VoIP pushes industry to HD voice

John C. Tanner
11 Aug 2010
00:00

Handsets, expense, coverage

The chief factors holding up HD voice for operators boils down to a few key themes: handsets, expense and coverage.

The problem with handsets, says Ericsson CTO Michael Lee, is simple: mobile phones have to support AMR-WB for HD voice to work, and at the moment, few do.

"We haven't seen a lot of support from the handset market to accommodate AMR-WB," Lee says. "But to be fair, it's also a chicken-and-egg problem. If there are few operators interested in AMR-WB, why should handset suppliers support it?"
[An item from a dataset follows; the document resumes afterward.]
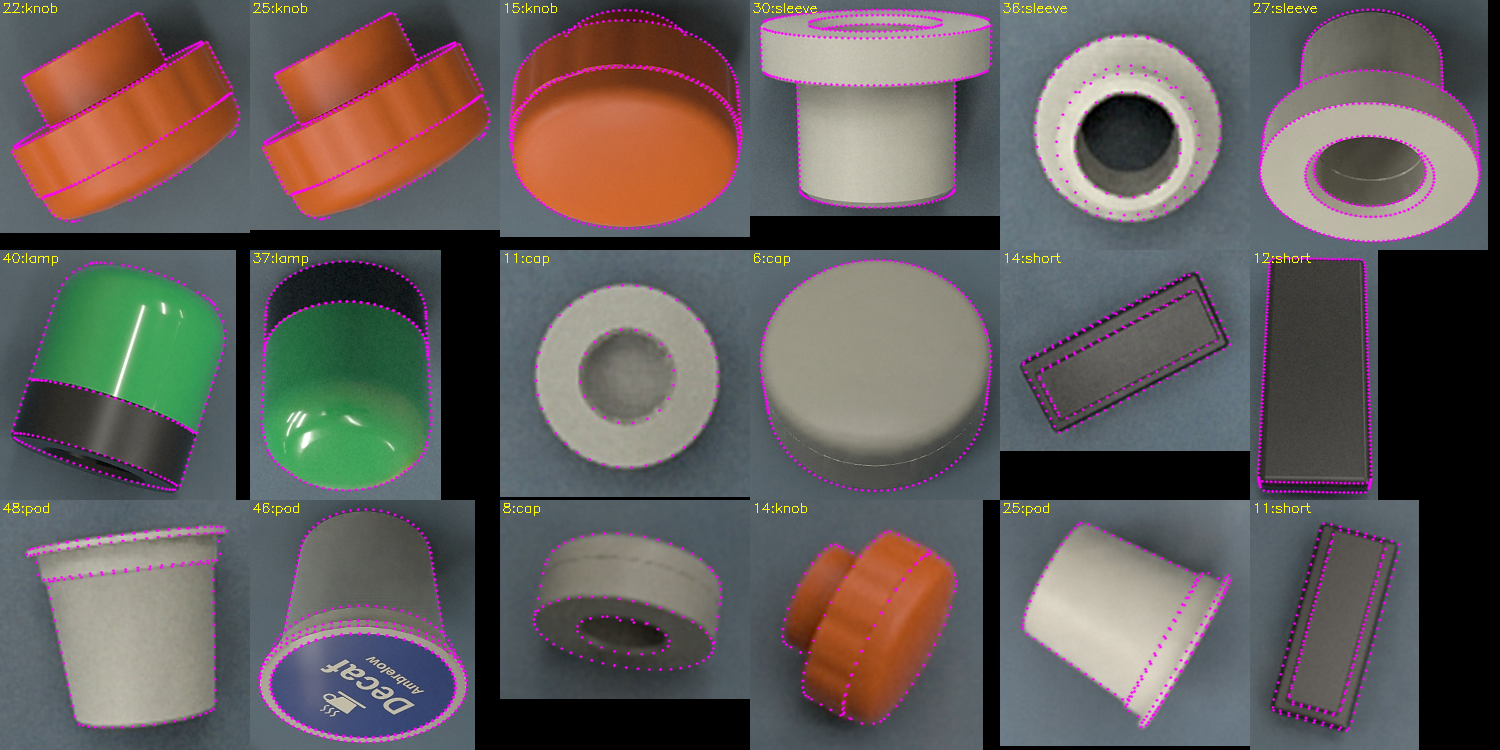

Another issue is network investment, says Lee. "Today operators deploy transcoders in every switching site of the network, so that the 16-kbps codec I use between the mobile and the base station can convert into a 64-kbps connection to adjust for the traditional circuit-switched PCM-based voice codec," he explains. "If you want to do AMR-WB, you have to take those transcoders away and introduce new functionality at the gateway of the architecture that handles transcoder-free operation. All this means you have to make some investment in the network."

This factor has given VoIP players the edge over traditional operators in HD voice, says Alexander Kravchenko, marketing director for voice/video engine specialists Spirit DSP.

"Using HD voice with something like Skype doesn't bring any additional cost to the service provider because the software is free," he says. "For carriers, the situation is quite different because you have to install a lot of equipment."

This isn't necessarily the case for everyone, says ABI Research principal analyst Fritz Jordan. "Newer 3G networks - those deployed since about 2005 and 2006 - can already use the new format and require only a software update and a changeover to HD handsets," Jordan said in a research note. "That's why HD voice, unlike most technologies, will first find traction in developing markets," while markets with older 3G networks will have to upgrade their networks.

However, that raises another key problem - HD voice has to be supported on both ends of the call, otherwise it drops to the default narrowband codec. And islands of HD voice support inevitably mean inconsistent service, says Lee.

"What that means for the end-user's point of view is that sometimes you get high-quality voice and sometimes you get standard-quality, depending on whether you call someone on another network that doesn't support HD voice, including a fixed-line phone, or someone whose handset isn't HD-enabled," Lee says. "It can even be an issue in cases where the operator has deployed HD voice for its 3G network but not its 2G network to cut costs."

That's tricky for operators, he adds, because once users try HD voice, the lower quality of narrowband becomes much more noticeable. "Once they try the high-quality, they notice when it's lower quality and they think it sounds bad, even though it was what they were used to in the past."